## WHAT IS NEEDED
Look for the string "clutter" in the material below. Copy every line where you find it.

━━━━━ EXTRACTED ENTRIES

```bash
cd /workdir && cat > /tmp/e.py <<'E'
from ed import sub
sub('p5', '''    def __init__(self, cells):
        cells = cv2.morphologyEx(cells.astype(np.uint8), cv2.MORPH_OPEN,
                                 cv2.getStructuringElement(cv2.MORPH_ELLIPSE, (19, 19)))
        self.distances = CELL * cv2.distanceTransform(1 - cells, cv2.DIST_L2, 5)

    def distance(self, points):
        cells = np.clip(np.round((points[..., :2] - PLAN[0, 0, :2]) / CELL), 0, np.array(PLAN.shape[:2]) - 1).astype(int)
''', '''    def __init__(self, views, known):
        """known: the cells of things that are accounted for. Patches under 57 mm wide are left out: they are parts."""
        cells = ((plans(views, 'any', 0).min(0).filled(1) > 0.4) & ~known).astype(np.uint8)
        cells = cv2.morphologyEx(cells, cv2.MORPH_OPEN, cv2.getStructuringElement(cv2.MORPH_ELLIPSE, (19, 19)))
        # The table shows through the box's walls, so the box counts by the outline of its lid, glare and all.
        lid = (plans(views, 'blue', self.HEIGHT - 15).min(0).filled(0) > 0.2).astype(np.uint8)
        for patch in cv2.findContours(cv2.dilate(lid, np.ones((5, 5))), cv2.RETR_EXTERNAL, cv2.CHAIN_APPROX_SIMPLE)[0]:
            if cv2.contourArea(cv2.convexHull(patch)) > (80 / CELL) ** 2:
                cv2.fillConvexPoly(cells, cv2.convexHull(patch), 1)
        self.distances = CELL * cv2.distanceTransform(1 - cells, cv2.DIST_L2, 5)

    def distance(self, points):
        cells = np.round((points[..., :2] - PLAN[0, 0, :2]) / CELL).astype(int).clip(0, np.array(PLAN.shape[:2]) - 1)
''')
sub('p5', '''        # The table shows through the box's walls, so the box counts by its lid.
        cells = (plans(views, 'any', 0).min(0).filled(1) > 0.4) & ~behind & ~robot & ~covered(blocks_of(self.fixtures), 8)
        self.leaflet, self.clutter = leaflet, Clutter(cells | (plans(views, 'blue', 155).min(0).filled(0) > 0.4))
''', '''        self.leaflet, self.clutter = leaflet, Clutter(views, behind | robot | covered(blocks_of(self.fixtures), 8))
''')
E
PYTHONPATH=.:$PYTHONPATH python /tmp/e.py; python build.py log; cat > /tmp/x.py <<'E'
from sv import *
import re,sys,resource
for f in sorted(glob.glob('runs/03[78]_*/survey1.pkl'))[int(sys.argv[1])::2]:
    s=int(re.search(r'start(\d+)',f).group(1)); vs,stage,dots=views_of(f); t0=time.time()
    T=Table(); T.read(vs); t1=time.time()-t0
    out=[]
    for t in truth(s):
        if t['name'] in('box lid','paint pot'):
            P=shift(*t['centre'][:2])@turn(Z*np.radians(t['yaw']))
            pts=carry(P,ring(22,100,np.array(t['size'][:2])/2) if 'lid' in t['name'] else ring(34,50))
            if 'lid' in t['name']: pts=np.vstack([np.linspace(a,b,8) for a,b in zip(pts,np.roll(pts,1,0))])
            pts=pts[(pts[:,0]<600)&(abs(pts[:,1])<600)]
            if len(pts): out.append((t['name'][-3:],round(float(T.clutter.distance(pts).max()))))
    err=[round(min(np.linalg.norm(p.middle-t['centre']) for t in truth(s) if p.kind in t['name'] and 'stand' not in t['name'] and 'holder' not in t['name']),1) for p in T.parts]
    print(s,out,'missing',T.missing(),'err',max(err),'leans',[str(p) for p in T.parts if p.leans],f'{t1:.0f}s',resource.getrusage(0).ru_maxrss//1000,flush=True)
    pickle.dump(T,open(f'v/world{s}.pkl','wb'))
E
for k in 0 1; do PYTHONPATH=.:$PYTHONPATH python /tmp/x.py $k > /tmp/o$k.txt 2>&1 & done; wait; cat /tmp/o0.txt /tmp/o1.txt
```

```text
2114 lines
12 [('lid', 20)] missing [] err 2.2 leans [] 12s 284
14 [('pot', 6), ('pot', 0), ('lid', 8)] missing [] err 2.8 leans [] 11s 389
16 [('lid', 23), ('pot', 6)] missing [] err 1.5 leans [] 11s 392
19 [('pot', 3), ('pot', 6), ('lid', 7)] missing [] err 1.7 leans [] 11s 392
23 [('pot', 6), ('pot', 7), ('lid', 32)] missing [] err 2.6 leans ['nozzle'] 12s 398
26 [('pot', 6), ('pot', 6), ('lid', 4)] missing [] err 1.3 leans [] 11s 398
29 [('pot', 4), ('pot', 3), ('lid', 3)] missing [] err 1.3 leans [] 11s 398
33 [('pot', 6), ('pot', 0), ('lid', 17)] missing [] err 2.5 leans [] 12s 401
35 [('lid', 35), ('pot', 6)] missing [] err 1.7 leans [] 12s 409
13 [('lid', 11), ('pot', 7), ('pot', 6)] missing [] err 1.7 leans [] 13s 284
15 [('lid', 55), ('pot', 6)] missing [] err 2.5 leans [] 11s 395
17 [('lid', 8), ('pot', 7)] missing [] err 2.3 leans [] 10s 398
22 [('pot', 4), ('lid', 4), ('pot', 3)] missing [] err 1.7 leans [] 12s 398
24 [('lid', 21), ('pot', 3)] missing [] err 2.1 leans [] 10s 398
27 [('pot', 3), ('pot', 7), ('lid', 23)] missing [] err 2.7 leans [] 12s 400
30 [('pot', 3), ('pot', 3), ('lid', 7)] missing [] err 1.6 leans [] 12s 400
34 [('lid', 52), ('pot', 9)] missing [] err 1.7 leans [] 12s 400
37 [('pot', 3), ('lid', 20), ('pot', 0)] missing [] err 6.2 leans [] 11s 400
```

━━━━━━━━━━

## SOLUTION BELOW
        self.leaflet, self.clutter = leaflet, Clutter(cells | (plans(views, 'blue', 155).min(0).filled(0) > 0.4))
''', '''        self.leaflet, self.clutter = leaflet, Clutter(views, behind | robot | covered(blocks_of(self.fixtures), 8))
            if len(pts): out.append((t['name'][-3:],round(float(T.clutter.distance(pts).max()))))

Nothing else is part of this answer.